GitHub Actions Certification

Continuous Deployment with GitHub Actions

Workflow Setup Kubectl

In this guide, you’ll learn how to set up the kubectl CLI within your GitHub Actions workflow to deploy to Kubernetes. By the end, you’ll have a reusable dev-deploy job that checks out your repo, installs kubectl, verifies the cluster, and is ready for your deployment steps.

1. Current Workflow Overview

Below is the existing workflow trigger and environment setup. We trigger on pushes to main and feature branches, and we expose MongoDB credentials via environment variables.

on:
  workflow_dispatch:
  push:
    branches:
      - main
      - 'feature/*'

env:
  MONGO_URI: "mongodb+srv://supercluster.d83jj.mongodb.net/superData"
  MONGO_USERNAME: ${{ vars.MONGO_USERNAME }}
  MONGO_PASSWORD: ${{ secrets.MONGO_PASSWORD }}

jobs:
  unit-testing: …
  code-coverage: …
  docker: …

2. Adding the dev-deploy Job

We’ll append a new job named dev-deploy. It runs after the docker job on ubuntu-latest and prepares kubectl for deployment in the Development namespace.

jobs:
  dev-deploy:
    needs: docker
    runs-on: ubuntu-latest
    steps:
      - name: Checkout Repo
        uses: actions/checkout@v4

3. Installing the kubectl CLI

Instead of manually downloading binaries, leverage the verified [azure/setup-kubectl@v3] action from the GitHub Marketplace.

The image shows a GitHub Marketplace search results page for "kubectl," displaying various actions related to kubectl with their descriptions and star ratings.

      - name: Install kubectl CLI
        uses: azure/setup-kubectl@v3
        with:
          version: '1.26.0'

Note

Using the official azure/setup-kubectl action ensures you get signed binaries and can pin a specific version for reproducible builds.

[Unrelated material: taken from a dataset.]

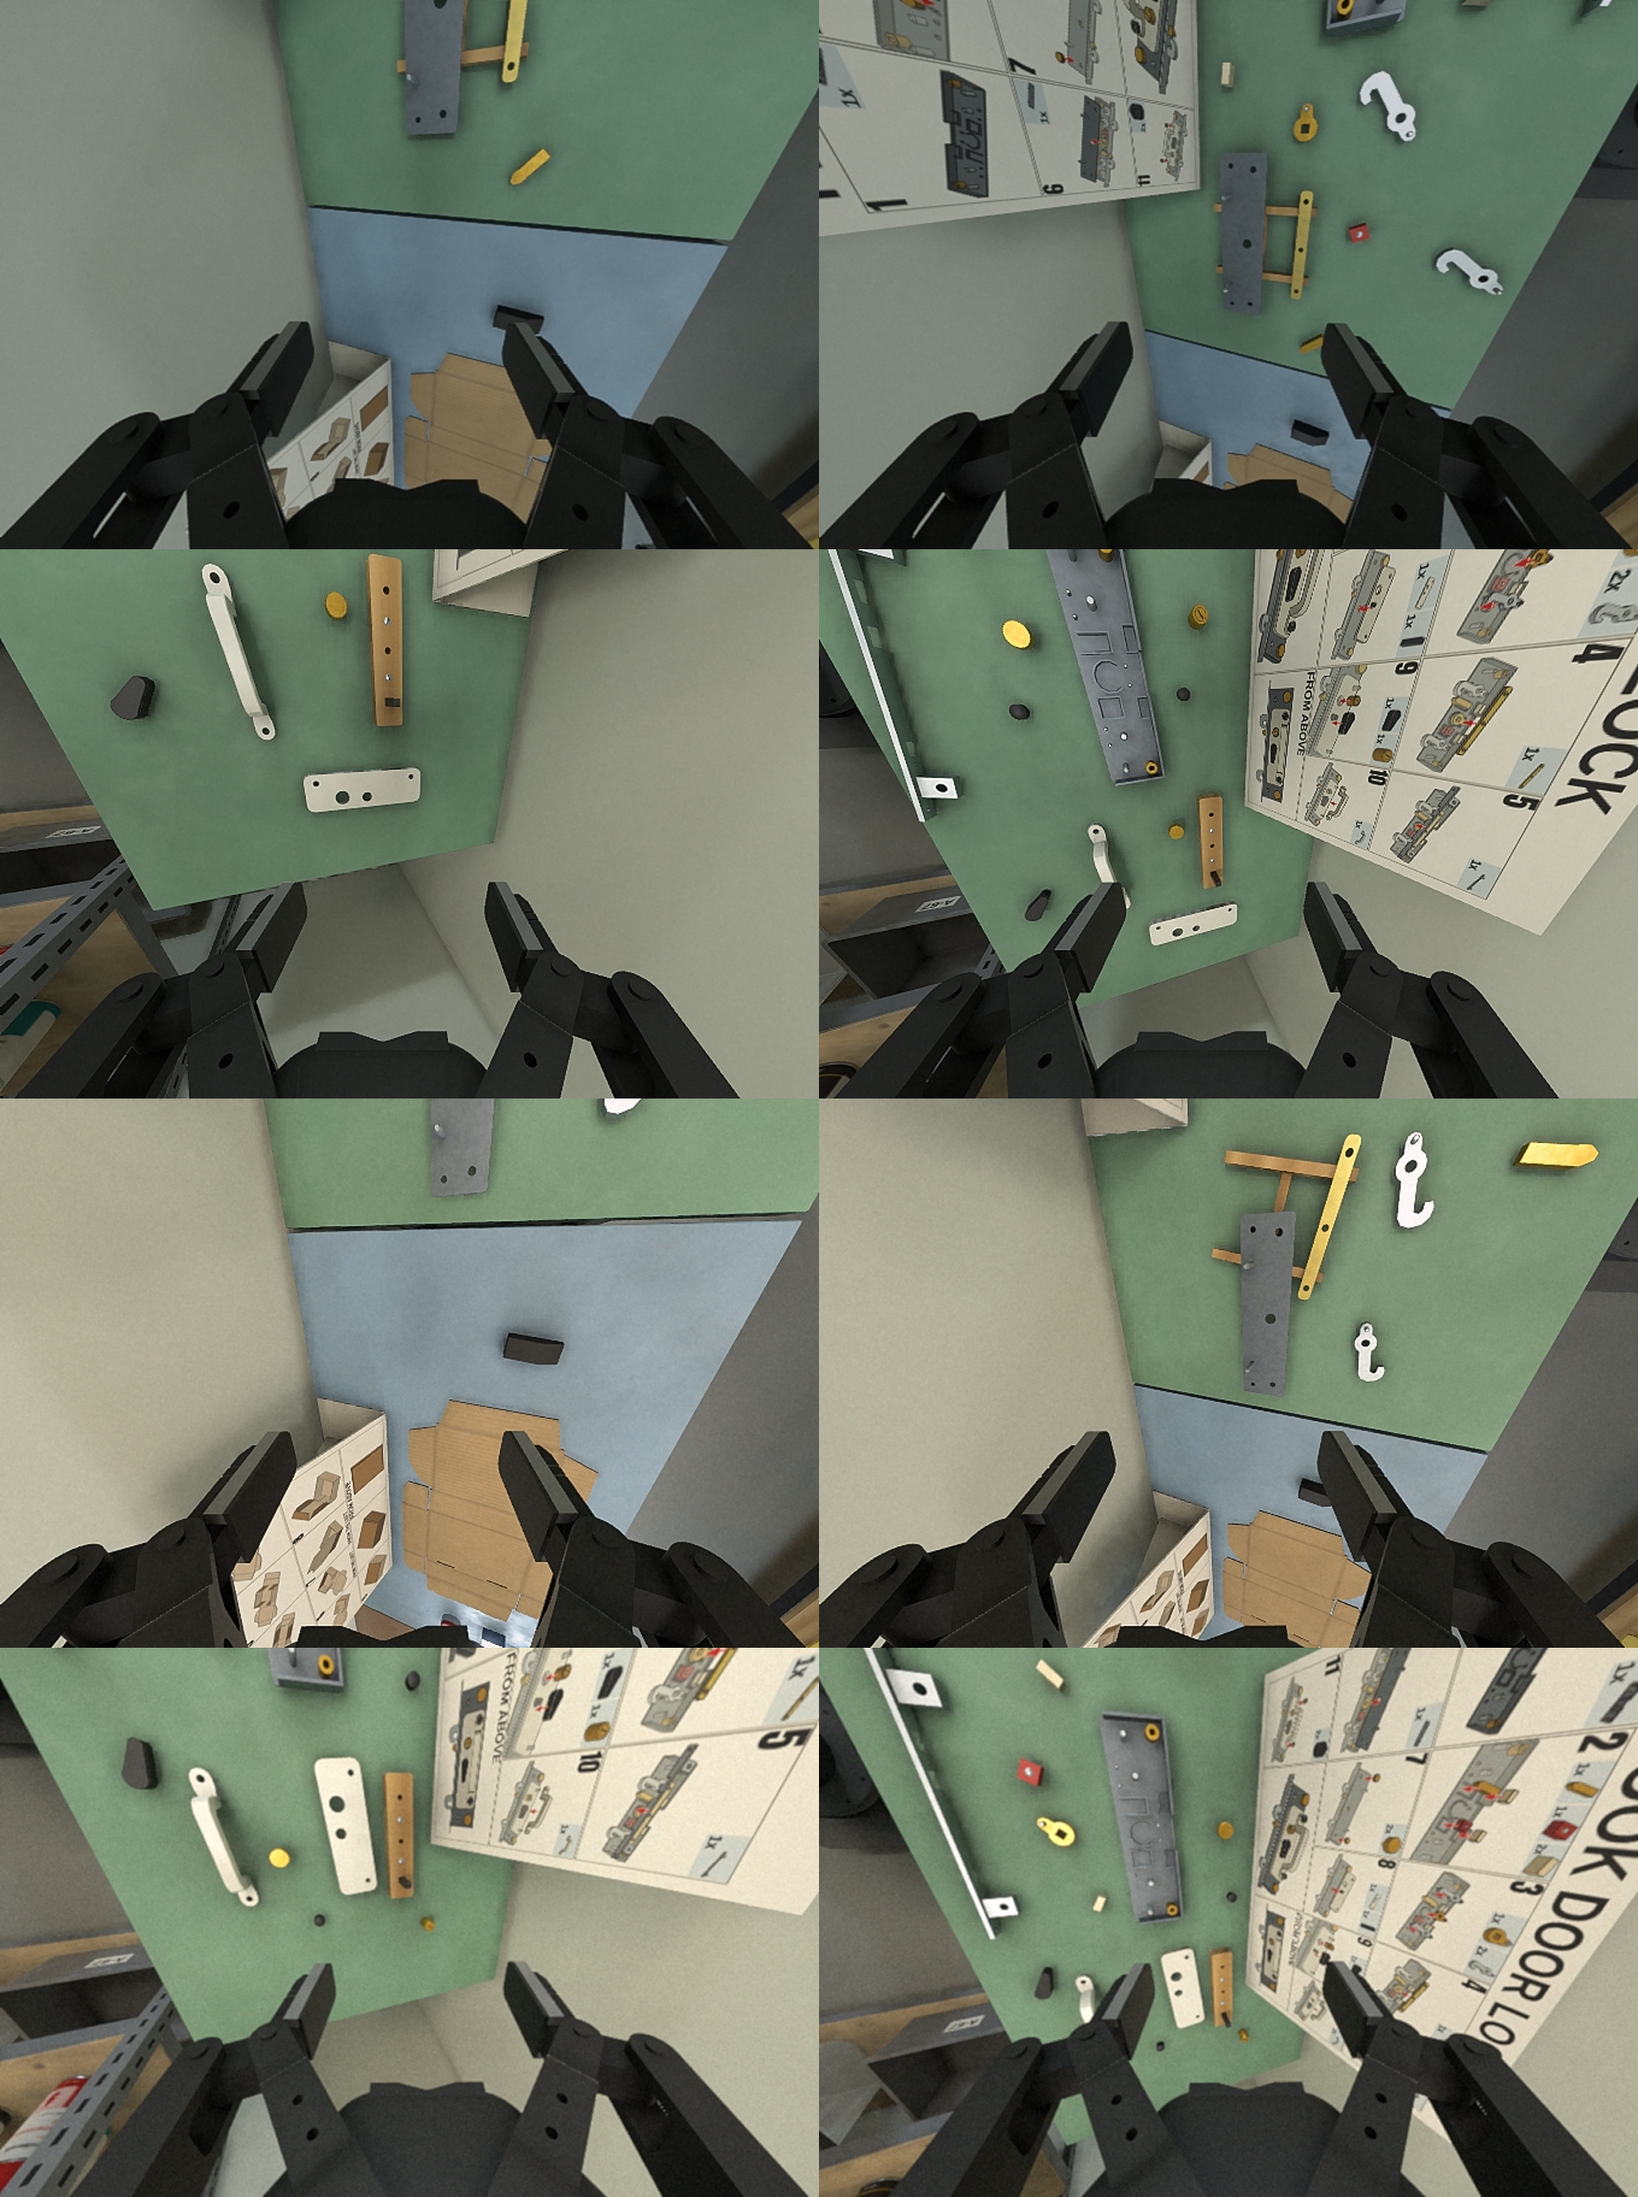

4. Fetching Kubernetes Cluster Details

After installing, verify connectivity by checking the client version and listing all nodes:

      - name: Fetch Kubernetes Cluster Details
        run: |
          kubectl version --short
          echo "------------------------------------------"
          kubectl get nodes

5. Full dev-deploy Job Snippet

Here’s the complete YAML for the dev-deploy job:

jobs:
  dev-deploy:
    needs: docker
    runs-on: ubuntu-latest
    steps:
      - name: Checkout Repo
        uses: actions/checkout@v4

      - name: Install kubectl CLI
        uses: azure/setup-kubectl@v3
        with:
          version: '1.26.0'

      - name: Fetch Kubernetes Cluster Details
        run: |
          kubectl version --short
          echo "------------------------------------------"
          kubectl get nodes

5.1 Step-by-Step Summary

StepActionDescription
Checkout Repoactions/checkout@v4Clones your repository to the runner.
Install kubectl CLIazure/setup-kubectl@v3Installs a specific version of kubectl.
Fetch Kubernetes Cluster Detailskubectl version --shortValidates CLI version and cluster connectivity.

6. Workflow Execution

When you push these changes, GitHub Actions will execute unit-testing, code-coverage, and docker first. Once they succeed, dev-deploy runs.

The image shows a GitHub Actions page for a project called "Solar System Workflow," displaying a list of workflow runs with their statuses and details.

The image shows a GitHub Actions workflow in progress, with steps for unit testing, code coverage, containerization, and deployment. The workflow is titled "installing kubectl" and includes a visual representation of the job sequence.

7. Troubleshooting Connection Errors

If you encounter:

Error: Unable to connect to the server: dial tcp 127.0.0.1:6443: connect: connection refused

that indicates kubectl has no valid context because no kubeconfig is set.

Warning

You must provide a kubeconfig file via secrets or variables and configure it in your workflow. Without it, kubectl cannot authenticate to your cluster.

Example kubeconfig

cat ~/.kube/config
apiVersion: v1
kind: Config
preferences: {}
clusters:
- cluster:
    certificate-authority-data: LS0tL...
  name: my-cluster
contexts:
- context:
    cluster: my-cluster
    namespace: default
    user: my-cluster-admin
  name: my-cluster-ctx
current-context: my-cluster-ctx
users:
- name: my-cluster-admin
  user:
    token: YOUR_TOKEN_HERE

To integrate this in GitHub Actions, store the kubeconfig as a secret and load it before your kubectl steps.